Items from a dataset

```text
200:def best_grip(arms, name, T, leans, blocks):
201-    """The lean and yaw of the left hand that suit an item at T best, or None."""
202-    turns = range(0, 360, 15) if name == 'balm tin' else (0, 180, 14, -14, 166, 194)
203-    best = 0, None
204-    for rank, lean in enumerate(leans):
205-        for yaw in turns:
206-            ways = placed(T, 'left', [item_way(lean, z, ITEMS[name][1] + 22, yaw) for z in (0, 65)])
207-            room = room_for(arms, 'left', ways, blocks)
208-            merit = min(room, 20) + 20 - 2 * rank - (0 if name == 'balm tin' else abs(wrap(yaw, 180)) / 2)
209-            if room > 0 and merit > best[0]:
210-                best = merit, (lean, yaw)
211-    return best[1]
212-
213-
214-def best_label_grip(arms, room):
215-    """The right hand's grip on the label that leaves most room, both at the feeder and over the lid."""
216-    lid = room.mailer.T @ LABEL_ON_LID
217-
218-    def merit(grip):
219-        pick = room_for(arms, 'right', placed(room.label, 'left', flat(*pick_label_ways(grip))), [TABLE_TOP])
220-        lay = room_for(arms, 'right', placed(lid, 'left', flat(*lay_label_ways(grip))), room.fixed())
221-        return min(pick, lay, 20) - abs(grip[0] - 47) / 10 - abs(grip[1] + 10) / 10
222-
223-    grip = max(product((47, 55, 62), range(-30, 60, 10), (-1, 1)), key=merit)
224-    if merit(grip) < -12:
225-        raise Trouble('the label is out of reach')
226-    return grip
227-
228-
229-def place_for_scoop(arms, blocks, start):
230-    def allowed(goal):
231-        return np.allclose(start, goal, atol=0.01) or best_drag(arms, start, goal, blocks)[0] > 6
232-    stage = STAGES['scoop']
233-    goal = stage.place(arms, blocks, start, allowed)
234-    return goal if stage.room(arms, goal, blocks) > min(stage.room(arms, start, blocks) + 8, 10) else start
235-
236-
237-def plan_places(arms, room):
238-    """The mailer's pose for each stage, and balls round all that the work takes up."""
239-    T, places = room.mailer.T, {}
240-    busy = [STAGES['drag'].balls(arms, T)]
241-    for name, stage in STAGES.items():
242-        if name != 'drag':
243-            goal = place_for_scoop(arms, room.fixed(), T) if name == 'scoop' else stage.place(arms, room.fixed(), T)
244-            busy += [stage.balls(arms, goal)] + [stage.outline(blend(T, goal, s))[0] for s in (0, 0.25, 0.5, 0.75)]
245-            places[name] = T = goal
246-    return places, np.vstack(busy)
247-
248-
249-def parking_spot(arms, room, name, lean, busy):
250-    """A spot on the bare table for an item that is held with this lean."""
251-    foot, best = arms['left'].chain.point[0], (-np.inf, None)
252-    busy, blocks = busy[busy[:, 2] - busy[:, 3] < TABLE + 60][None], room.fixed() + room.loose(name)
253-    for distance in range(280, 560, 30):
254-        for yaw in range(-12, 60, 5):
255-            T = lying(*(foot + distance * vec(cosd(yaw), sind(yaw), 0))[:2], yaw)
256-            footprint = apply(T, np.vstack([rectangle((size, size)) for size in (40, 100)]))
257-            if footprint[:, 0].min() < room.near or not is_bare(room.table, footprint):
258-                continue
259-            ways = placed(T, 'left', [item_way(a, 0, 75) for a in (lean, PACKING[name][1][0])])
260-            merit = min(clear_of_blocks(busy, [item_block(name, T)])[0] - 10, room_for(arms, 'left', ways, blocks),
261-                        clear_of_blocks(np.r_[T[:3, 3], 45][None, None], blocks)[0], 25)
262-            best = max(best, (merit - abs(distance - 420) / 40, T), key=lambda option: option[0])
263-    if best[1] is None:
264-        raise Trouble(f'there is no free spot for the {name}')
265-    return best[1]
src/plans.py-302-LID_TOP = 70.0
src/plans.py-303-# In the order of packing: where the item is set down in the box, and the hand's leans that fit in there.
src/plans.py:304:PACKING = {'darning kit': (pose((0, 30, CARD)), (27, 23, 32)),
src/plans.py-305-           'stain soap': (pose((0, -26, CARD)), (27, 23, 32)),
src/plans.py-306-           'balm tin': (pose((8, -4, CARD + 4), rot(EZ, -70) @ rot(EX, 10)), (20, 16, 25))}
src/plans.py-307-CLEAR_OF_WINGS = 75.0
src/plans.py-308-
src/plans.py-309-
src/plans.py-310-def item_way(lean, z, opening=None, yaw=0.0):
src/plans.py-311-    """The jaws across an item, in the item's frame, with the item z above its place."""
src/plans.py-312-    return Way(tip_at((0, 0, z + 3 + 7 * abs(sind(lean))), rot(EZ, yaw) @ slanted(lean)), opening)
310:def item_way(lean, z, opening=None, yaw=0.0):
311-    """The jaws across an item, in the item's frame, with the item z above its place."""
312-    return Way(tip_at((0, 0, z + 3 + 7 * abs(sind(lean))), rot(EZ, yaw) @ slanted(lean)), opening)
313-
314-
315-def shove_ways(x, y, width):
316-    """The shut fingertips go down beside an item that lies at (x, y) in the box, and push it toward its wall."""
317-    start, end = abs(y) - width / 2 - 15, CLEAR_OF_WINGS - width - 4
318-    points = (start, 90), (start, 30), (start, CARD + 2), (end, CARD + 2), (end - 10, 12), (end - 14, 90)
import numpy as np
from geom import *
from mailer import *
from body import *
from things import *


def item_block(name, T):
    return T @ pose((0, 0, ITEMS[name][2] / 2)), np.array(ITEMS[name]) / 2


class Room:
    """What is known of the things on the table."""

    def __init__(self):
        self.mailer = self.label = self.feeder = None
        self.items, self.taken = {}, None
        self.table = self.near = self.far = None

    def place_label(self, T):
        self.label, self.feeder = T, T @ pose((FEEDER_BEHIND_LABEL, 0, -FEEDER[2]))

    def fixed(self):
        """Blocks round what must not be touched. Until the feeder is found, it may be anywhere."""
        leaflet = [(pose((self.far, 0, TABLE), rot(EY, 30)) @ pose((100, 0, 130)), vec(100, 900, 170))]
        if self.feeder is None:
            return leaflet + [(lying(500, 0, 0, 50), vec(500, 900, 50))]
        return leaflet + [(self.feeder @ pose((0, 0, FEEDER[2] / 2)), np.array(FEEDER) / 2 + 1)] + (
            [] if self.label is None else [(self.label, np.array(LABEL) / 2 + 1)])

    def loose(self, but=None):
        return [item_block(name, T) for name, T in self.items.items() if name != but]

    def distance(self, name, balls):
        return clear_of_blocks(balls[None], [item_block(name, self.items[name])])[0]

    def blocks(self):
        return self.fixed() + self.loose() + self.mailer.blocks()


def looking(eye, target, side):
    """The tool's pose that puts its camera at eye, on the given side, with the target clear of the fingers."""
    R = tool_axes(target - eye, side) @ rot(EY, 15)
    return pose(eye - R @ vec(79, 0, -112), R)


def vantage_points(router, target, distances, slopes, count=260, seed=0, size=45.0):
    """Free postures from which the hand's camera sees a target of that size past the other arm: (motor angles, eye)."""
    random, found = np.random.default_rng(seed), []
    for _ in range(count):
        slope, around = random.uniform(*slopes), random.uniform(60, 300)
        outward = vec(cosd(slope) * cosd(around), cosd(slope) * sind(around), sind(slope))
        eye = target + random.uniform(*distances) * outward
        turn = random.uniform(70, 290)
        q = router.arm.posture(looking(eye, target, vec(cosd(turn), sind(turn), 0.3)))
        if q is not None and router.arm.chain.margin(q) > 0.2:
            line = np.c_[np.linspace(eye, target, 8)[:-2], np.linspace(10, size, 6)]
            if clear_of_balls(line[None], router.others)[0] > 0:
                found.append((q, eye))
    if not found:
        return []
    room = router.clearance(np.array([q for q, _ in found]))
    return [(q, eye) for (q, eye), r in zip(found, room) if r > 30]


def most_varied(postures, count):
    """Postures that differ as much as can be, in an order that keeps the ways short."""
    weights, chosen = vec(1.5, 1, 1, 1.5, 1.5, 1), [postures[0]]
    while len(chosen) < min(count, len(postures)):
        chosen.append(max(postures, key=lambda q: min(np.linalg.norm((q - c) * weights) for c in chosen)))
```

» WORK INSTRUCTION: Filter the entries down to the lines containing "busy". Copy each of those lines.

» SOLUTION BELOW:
240-    busy = [STAGES['drag'].balls(arms, T)]
244-            busy += [stage.balls(arms, goal)] + [stage.outline(blend(T, goal, s))[0] for s in (0, 0.25, 0.5, 0.75)]
246-    return places, np.vstack(busy)
249-def parking_spot(arms, room, name, lean, busy):
252-    busy, blocks = busy[busy[:, 2] - busy[:, 3] < TABLE + 60][None], room.fixed() + room.loose(name)
260-            merit = min(clear_of_blocks(busy, [item_block(name, T)])[0] - 10, room_for(arms, 'left', ways, blocks),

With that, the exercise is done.